As shown in FIG. 3C, the electrode 10 may include the first layer 10a, the second layer 10b, and a third layer 10c. The first layer 10a is between the second layer 10b and the third layer 10c. The first layer 10a includes silver. The first layer 10a may include a silver alloy. The second layer 10b and the third layer 10c include, for example, the oxide conductor (for example, ITO). The first to third layers 10a to 10c have light transmittance.

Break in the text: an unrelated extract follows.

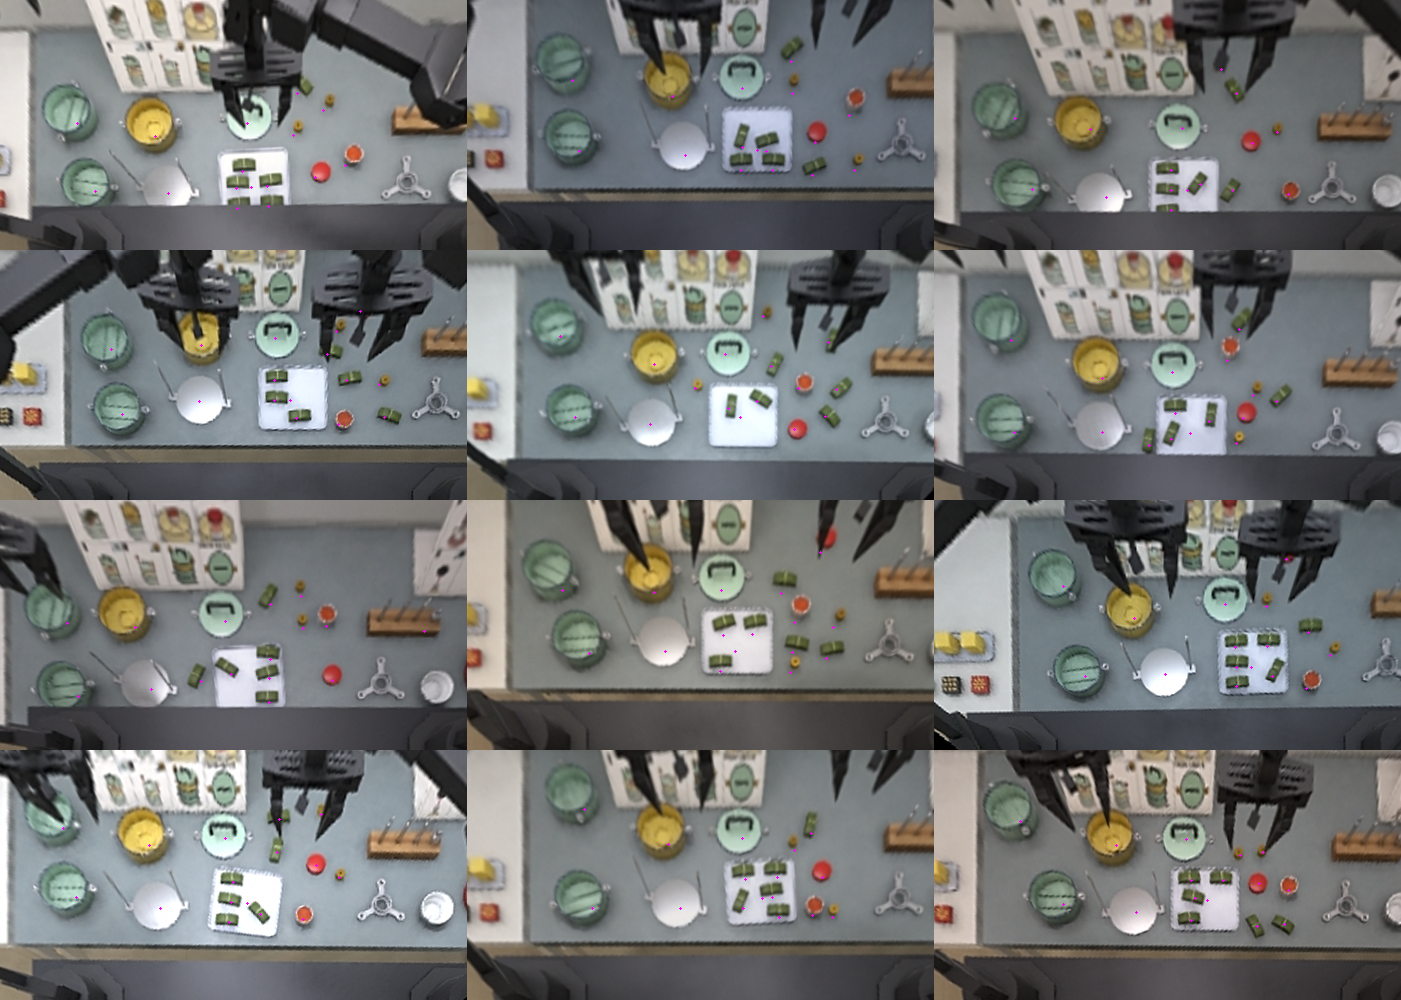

As shown in FIG. 3D, the electrode 10 may include a first film 10f and a second film 10g. The first film 10f includes silver. The first film 10f has light transmittance. The second film 10g is stacked with the first film 10f. For example, the first film 10f is between the base 10s and the second film 10g. The second film 10g includes, for example, at least one selected from the group consisting of graphene, organic semiconductors and inorganic semiconductors. The second film 10g including these materials has, for example, a passivation effect on the anion. The electrode 10 including the second film 10g may be evaluated.

When the electrode 10 includes an alloy, the alloy includes, for example, at least one selected from the group consisting of Pd, Pt, Au, Sn, Zn and Cu, and silver.

A thickness of the silver-including portion of the electrode 10 is, for example, not less than 2 nm and not more than 20 nm. When the thickness is not less than 2 nm, for example, low electrical resistance can be obtained. When the thickness is not more than 20 nm, for example, high light transmittance can be obtained. The thickness is more preferably not less than 3 nm and not more than 15 nm, for example.

When the electrode 10 includes silver nanowires, an average diameter of the silver nanowires is, for example, not less than 20 nm and not more than 200 nm. High stability is obtained when the average diameter is not less than 20 nm. When the average diameter is not more than 200 nm, high light transmittance can be obtained.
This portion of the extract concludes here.